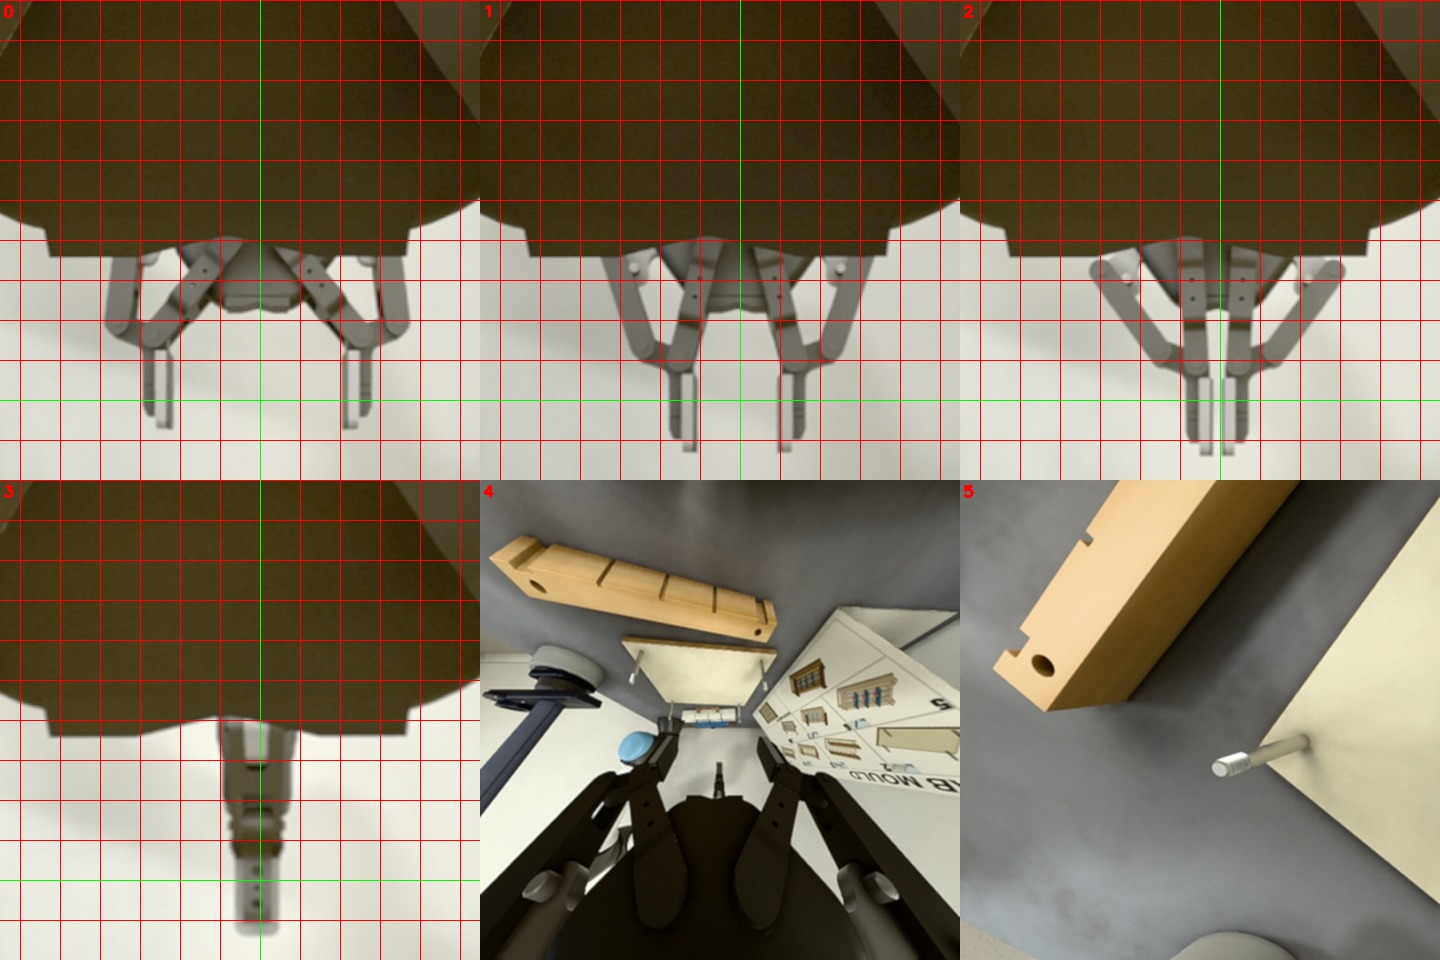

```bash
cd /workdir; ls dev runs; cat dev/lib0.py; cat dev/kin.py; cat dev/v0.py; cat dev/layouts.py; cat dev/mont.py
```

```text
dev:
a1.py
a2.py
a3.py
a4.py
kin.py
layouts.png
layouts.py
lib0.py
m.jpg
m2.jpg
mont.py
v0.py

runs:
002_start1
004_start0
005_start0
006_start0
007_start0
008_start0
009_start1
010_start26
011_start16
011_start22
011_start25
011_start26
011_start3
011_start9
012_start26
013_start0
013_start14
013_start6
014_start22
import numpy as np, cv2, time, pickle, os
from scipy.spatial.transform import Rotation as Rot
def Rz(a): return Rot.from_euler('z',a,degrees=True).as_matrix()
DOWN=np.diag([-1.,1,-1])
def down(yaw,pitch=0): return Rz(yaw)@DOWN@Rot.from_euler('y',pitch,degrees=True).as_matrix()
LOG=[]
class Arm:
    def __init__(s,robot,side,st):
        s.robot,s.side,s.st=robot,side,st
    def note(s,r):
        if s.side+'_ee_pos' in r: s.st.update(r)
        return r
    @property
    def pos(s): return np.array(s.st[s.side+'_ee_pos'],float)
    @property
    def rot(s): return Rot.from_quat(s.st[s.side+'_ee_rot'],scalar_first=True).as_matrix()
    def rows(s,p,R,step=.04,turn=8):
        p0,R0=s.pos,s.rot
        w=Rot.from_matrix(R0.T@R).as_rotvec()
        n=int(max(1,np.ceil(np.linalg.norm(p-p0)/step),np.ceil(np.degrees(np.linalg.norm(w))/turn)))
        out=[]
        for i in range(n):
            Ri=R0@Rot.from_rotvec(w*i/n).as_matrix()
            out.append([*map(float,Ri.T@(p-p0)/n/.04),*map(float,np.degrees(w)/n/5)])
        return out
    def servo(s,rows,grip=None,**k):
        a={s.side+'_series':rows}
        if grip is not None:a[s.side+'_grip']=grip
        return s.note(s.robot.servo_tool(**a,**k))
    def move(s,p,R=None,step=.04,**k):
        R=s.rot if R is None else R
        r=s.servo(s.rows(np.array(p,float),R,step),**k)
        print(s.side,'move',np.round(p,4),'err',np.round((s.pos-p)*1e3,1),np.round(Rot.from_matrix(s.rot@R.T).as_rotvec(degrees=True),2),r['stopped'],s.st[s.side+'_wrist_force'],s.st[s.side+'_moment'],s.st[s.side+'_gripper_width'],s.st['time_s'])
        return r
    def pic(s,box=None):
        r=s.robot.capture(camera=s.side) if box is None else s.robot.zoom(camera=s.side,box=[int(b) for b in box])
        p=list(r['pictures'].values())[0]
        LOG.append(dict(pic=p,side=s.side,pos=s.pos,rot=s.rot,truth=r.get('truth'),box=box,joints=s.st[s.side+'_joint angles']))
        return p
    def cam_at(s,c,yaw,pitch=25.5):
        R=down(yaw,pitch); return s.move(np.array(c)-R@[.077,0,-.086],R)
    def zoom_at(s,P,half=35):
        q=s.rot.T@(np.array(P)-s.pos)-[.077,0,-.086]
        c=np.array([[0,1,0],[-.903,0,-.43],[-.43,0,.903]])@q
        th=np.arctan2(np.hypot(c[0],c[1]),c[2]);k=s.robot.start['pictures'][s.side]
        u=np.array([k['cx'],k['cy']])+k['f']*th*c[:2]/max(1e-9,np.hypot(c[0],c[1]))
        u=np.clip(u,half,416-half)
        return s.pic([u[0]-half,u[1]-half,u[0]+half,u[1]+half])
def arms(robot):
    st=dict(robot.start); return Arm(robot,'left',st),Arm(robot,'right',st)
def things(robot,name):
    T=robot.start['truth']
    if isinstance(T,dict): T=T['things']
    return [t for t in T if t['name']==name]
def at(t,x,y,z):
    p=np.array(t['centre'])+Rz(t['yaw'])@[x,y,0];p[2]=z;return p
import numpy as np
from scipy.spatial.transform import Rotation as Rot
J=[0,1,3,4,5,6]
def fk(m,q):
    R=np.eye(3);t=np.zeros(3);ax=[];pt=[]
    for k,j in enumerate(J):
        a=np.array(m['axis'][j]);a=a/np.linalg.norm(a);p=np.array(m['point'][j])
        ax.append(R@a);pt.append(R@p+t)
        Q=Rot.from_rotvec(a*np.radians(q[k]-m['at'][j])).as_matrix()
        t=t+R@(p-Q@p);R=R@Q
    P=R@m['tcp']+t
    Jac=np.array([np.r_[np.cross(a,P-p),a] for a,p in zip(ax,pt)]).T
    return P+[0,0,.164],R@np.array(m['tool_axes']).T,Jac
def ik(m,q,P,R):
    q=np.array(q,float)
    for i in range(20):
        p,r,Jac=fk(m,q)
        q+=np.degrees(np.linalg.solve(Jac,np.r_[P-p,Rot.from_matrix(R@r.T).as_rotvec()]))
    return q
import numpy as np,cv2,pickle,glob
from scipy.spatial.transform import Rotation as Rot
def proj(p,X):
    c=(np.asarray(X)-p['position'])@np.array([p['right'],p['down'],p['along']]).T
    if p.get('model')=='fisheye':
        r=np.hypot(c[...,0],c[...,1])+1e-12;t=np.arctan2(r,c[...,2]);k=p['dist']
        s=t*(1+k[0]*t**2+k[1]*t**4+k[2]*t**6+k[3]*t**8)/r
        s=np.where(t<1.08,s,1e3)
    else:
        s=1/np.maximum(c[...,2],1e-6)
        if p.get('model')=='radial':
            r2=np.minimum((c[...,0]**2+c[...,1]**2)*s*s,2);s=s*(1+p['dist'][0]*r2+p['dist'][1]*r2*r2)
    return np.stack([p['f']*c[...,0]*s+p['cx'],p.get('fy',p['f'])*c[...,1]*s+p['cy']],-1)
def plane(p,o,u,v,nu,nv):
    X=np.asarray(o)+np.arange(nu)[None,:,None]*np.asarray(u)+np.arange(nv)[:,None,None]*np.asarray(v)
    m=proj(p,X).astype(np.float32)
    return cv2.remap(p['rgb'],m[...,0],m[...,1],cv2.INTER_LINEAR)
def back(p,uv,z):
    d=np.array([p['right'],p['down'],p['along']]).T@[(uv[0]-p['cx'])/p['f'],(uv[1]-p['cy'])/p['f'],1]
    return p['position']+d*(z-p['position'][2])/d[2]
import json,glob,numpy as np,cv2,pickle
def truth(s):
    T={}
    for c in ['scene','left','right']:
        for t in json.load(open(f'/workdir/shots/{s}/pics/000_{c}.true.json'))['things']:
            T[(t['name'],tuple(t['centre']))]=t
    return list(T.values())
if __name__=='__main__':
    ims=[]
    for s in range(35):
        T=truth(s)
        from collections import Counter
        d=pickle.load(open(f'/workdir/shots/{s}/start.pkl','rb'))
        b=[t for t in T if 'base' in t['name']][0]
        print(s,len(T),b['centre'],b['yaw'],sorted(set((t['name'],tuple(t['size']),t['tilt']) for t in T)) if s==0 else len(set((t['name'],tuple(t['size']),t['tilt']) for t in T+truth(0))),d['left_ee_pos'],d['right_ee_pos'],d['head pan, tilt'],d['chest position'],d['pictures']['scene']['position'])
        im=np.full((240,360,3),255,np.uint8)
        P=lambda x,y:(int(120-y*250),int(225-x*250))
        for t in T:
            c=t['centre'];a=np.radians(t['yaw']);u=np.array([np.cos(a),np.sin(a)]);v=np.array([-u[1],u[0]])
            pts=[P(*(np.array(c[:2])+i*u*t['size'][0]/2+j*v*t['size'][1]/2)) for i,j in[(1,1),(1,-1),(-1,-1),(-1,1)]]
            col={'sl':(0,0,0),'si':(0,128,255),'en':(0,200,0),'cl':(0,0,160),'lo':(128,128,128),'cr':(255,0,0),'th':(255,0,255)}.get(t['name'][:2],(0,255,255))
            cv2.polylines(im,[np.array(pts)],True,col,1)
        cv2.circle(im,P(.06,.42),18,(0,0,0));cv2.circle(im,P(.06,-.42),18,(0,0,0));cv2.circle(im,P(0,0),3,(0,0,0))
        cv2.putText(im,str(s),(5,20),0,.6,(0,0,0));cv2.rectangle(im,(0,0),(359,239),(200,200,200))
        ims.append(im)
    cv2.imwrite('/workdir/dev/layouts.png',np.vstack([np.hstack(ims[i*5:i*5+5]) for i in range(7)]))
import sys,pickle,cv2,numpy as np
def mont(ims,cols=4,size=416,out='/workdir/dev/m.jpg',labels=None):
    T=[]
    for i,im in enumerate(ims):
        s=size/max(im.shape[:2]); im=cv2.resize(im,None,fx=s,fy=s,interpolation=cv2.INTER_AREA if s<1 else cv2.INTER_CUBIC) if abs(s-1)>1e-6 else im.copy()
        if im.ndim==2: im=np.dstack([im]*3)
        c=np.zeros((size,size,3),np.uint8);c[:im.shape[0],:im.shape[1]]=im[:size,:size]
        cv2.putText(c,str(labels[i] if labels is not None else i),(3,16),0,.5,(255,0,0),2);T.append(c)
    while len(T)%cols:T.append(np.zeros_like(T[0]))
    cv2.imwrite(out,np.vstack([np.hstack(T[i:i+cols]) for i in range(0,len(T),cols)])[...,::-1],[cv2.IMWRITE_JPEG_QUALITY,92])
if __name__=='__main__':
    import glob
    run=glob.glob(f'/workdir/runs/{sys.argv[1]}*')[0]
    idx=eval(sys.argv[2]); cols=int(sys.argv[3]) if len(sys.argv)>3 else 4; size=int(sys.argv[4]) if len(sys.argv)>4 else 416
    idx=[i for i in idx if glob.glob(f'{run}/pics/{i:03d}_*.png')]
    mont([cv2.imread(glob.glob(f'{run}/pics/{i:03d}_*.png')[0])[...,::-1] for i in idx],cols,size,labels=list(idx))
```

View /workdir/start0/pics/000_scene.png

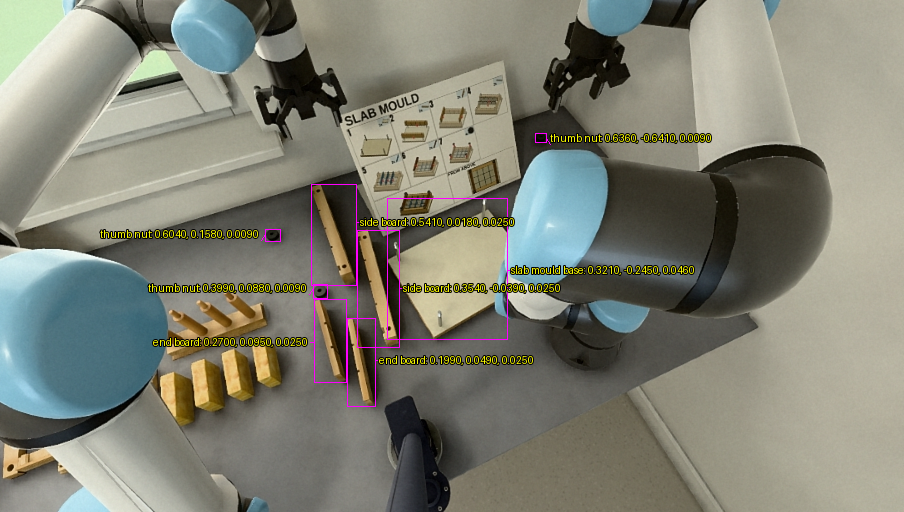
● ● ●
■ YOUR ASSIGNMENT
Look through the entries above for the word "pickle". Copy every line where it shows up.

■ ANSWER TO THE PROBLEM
import numpy as np, cv2, time, pickle, os
import numpy as np,cv2,pickle,glob
import json,glob,numpy as np,cv2,pickle
        d=pickle.load(open(f'/workdir/shots/{s}/start.pkl','rb'))
import sys,pickle,cv2,numpy as np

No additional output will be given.